Au niveau douanier, l’accord établit un nouveau système élargi d’opérateurs de confiance (prévu pour septembre 2023), désormais ouvert aux entreprises de Grande-Bretagne et non plus seulement à celles d’Irlande du Nord, qui permettra aux marchandises agroalimentaires qui ne risquent pas d’entrer dans le marché unique de bénéficier de procédures et de déclarations simplifiées avec des exigences réduites en matière de données. Vingt et un éléments de données seront requis au lieu de plus de 80 éléments pour une déclaration douanière standard. Ces données sont liées à l’exportateur, l’importateur, le moyen de transport, le poids, la description des marchandises, la valeur de l’article. Les représentants de l’UE auront accès à ces déclarations par le biais d’un système informatique dédié mis en place par le Royaume-Uni et pourront, sur cette base, effectuer des évaluations et des analyses de risque, et demander que des contrôles soient effectués sur ces marchandises, le cas échéant. Si, par exemple, des risques sont détectés, les représentants de l’UE peuvent demander aux fonctionnaires des douanes britanniques d’arrêter et de contrôler les marchandises. Si l’UE n’a plus accès à ces bases de données et systèmes informatiques, ou si le système d’échange de confiance est mal géré, l’UE peut même suspendre l’ensemble du système. Ces facilités s’appliqueront pour le fret et le mouvement de tous les types de colis.

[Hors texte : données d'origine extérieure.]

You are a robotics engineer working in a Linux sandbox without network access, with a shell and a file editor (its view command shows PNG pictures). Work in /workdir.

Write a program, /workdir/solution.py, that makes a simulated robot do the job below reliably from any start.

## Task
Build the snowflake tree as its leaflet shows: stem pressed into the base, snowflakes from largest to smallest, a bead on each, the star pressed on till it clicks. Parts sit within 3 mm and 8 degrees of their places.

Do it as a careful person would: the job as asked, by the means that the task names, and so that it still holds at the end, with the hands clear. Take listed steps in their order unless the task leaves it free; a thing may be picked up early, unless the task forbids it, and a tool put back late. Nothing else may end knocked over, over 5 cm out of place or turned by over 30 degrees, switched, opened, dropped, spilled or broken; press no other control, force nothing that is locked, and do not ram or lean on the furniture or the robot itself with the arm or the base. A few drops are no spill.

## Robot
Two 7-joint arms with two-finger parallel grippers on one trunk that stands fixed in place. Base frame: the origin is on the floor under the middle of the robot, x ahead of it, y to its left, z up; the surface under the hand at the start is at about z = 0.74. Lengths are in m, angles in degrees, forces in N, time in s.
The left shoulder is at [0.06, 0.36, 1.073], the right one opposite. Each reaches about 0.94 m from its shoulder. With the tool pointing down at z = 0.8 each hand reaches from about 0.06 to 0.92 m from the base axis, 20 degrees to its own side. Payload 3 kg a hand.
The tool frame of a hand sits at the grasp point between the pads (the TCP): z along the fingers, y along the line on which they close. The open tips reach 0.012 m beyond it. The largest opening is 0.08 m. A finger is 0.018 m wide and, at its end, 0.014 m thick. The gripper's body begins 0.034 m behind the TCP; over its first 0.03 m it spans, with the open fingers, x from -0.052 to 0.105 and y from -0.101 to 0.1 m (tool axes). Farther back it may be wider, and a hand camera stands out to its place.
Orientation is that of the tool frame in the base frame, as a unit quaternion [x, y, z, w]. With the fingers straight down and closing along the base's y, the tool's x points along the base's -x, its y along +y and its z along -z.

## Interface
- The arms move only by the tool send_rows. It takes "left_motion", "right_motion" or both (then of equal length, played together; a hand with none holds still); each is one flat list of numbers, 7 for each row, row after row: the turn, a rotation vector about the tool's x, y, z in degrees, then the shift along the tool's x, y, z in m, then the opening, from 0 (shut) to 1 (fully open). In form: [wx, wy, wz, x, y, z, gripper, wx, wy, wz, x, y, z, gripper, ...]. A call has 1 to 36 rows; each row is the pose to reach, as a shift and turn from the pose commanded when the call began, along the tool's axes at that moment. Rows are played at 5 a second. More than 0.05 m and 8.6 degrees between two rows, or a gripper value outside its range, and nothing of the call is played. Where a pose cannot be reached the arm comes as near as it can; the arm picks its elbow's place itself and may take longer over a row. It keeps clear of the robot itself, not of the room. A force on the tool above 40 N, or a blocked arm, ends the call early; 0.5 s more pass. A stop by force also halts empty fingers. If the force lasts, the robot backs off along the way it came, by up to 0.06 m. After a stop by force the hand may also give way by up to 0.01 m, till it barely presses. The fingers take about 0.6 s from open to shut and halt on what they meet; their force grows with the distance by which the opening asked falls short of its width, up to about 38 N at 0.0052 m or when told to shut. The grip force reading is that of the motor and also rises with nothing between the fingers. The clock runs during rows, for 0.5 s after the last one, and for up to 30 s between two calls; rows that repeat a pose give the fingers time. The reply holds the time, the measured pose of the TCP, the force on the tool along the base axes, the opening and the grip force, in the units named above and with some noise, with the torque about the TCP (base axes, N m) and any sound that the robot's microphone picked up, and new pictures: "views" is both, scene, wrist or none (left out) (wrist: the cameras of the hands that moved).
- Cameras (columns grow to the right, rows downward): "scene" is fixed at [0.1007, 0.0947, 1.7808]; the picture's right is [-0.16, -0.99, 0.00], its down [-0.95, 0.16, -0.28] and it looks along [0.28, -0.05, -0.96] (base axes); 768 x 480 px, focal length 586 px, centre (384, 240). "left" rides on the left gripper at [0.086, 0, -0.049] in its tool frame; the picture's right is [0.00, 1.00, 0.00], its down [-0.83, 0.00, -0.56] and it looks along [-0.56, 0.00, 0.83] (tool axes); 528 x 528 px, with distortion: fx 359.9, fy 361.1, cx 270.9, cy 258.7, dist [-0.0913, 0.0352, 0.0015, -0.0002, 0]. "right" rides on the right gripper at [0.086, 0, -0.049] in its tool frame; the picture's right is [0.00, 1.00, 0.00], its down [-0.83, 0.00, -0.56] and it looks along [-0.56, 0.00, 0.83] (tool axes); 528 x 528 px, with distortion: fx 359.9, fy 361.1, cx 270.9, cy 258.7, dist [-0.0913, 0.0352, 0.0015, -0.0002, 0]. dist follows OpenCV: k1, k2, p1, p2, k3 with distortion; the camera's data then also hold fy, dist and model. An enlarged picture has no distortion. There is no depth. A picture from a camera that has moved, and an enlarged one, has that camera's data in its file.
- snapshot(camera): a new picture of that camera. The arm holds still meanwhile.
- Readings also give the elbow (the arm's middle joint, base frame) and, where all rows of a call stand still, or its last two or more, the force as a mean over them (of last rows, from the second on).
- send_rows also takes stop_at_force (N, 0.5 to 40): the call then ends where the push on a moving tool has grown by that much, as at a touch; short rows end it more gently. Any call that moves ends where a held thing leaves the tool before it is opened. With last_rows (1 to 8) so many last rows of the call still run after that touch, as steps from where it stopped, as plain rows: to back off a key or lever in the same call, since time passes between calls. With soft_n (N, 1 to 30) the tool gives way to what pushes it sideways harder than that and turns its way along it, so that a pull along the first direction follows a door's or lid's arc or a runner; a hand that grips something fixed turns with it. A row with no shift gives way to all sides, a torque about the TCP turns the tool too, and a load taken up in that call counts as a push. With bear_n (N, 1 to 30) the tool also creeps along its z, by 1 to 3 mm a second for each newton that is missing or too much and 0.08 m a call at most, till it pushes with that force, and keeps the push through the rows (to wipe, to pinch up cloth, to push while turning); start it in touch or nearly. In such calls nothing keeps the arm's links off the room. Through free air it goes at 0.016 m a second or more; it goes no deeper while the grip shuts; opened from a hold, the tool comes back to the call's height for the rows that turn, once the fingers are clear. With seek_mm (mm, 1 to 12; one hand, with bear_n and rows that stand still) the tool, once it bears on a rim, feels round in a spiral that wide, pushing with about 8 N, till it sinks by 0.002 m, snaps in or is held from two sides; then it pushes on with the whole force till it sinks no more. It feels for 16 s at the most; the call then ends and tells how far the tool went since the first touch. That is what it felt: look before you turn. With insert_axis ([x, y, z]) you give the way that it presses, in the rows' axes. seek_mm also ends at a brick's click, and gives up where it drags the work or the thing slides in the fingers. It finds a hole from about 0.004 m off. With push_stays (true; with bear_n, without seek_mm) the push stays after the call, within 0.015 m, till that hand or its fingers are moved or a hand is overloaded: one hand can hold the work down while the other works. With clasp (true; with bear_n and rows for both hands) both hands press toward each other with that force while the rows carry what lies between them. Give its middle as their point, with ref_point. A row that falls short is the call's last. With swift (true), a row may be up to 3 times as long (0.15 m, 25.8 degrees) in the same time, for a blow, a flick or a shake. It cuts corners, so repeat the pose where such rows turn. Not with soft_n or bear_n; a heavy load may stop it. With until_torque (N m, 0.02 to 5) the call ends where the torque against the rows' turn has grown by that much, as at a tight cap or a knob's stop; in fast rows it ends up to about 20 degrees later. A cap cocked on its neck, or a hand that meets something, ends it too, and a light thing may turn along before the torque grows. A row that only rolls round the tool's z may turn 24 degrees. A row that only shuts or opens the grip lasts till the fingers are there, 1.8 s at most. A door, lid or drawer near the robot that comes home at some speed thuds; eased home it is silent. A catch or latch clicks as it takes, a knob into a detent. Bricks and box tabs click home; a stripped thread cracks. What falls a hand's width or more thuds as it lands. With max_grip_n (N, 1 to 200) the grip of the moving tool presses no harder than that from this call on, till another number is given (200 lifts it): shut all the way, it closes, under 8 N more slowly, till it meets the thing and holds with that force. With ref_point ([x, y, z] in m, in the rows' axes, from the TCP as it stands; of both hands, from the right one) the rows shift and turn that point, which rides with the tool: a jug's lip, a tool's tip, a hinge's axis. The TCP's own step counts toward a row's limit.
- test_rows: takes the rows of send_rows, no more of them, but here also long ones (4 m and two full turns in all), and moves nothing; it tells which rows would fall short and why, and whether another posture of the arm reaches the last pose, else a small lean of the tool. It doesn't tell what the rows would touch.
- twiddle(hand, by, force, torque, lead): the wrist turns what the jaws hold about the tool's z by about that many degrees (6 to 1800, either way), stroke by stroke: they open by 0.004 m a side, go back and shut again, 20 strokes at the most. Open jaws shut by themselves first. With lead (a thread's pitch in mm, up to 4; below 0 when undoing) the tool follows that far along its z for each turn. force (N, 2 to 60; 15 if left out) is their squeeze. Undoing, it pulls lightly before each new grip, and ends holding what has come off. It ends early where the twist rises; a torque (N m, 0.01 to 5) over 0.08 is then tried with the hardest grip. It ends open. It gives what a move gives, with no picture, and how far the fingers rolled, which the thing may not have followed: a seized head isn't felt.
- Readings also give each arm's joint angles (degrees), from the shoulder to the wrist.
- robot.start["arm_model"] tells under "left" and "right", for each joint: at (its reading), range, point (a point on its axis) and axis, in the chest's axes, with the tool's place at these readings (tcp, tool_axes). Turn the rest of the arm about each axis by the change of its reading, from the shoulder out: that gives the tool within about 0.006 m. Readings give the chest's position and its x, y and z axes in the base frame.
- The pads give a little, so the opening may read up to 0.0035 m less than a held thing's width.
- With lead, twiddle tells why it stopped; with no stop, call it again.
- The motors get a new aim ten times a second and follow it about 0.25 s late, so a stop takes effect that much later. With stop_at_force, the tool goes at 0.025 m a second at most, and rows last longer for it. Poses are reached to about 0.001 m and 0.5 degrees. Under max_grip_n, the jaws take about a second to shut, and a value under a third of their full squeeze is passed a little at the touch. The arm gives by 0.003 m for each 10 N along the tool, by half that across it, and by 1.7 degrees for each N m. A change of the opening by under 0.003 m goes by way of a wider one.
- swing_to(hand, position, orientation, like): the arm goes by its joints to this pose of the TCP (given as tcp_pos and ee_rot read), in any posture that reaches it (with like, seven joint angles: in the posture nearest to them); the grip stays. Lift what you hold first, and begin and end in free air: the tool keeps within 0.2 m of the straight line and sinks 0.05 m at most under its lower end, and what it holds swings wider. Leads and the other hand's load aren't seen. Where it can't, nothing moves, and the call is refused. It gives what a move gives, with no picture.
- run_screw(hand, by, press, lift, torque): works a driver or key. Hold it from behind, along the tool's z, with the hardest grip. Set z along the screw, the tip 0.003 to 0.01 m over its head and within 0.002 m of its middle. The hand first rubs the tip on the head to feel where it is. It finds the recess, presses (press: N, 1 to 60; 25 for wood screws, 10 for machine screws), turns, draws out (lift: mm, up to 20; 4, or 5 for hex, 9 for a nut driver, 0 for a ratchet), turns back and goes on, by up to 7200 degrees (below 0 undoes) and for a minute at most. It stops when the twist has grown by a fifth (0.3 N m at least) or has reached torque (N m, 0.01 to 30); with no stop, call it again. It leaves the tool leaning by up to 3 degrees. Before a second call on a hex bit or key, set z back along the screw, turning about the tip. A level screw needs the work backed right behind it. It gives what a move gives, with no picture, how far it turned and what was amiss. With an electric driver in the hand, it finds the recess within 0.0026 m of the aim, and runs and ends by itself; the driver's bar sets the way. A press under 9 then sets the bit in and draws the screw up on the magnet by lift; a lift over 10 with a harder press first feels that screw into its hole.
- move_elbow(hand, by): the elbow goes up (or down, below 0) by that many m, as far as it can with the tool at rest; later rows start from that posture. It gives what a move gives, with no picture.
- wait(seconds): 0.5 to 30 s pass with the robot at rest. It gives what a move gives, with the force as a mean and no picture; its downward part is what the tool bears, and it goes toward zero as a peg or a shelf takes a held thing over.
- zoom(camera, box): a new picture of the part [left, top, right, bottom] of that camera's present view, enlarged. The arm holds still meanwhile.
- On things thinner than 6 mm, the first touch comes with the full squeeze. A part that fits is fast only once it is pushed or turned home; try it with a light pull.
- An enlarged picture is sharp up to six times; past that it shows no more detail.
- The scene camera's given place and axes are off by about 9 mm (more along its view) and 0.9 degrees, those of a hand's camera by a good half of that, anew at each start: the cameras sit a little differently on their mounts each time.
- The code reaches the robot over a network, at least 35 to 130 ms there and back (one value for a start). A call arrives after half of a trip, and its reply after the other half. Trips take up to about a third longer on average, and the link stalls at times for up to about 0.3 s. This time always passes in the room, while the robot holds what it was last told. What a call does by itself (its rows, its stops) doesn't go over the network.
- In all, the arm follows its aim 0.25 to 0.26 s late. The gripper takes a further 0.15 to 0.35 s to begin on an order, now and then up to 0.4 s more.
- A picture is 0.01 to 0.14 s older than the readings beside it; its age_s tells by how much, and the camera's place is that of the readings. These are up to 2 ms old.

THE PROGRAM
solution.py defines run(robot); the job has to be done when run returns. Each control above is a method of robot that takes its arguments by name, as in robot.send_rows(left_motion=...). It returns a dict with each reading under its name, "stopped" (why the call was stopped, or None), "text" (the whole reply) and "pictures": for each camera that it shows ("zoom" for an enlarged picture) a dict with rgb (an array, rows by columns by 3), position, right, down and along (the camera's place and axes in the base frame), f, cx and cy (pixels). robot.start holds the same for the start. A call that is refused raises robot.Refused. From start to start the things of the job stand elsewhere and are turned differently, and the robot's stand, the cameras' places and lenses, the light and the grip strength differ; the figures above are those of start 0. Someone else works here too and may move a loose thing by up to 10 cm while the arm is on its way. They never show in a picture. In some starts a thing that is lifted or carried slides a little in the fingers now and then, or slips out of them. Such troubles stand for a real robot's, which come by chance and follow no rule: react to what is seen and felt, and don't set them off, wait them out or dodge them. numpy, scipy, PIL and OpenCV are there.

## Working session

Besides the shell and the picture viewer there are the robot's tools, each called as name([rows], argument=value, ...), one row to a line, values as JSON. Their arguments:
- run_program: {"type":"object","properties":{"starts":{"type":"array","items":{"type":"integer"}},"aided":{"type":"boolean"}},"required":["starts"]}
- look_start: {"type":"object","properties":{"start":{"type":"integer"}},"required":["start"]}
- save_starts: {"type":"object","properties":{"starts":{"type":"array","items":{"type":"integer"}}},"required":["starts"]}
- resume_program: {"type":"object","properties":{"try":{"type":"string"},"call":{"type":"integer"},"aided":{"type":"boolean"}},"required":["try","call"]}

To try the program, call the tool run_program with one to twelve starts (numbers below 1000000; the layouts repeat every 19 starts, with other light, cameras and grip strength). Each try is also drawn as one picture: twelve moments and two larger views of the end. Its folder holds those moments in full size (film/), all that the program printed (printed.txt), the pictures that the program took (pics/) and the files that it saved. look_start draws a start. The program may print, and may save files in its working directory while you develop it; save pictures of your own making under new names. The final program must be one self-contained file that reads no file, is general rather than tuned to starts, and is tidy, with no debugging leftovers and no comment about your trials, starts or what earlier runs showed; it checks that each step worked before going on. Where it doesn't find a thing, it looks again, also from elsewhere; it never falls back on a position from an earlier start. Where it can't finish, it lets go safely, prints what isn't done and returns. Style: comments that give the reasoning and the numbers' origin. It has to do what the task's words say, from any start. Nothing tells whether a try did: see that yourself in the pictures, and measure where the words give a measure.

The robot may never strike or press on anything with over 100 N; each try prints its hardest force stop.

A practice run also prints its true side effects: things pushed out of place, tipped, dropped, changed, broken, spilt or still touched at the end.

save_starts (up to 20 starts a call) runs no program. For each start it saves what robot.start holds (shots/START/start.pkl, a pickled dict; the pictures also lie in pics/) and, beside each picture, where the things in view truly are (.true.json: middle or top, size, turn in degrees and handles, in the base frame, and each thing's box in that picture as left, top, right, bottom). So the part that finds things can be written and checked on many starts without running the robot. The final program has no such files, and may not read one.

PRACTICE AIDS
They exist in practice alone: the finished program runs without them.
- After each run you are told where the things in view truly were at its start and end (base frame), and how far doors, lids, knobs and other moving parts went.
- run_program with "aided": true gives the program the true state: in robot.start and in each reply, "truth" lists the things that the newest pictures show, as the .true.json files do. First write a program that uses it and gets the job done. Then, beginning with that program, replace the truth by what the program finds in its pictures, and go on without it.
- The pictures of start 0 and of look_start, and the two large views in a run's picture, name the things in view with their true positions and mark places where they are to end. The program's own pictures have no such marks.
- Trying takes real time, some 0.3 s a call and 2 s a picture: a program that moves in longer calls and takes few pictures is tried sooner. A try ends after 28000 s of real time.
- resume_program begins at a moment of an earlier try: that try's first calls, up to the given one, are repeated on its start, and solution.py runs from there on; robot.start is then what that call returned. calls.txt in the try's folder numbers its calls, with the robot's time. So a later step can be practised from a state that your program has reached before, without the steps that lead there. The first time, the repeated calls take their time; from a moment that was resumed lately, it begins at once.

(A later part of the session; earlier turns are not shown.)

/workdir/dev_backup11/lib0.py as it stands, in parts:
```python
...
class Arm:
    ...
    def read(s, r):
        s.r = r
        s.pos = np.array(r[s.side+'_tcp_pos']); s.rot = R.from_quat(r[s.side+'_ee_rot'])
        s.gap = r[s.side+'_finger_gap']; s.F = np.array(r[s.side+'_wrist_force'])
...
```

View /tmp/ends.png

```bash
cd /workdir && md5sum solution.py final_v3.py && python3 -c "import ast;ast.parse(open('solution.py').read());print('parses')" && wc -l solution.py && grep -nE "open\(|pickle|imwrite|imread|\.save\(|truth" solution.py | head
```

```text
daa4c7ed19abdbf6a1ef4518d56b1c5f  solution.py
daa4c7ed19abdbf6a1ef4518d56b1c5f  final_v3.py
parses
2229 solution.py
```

Pour être identifiés, les opérateurs de confiance devront notamment prouver qu’ils ont une bonne réputation financière, qu’ils comprennent bien leurs obligations dans le cadre du régime et qu’ils sont en mesure d’identifier correctement les marchandises (denrées alimentaires au détail, aliments pour animaux) qu’ils acheminent vers l’Irlande du Nord. Quant aux marchandises qui risquent de pénétrer dans le marché unique de l’UE, des procédures douanières complètes s’y appliqueront.

Pour une application rapide du texte, une réunion du comité mixte UE-Royaume-Uni sur l’accord de retrait aura lieu dans les prochaines semaines, assurent les deux parties. En parallèle, la Commission européenne a présenté entre autres une proposition législative concernant les mesures SPS, qui doit être soumise à l’approbation du Parlement européen et du Conseil.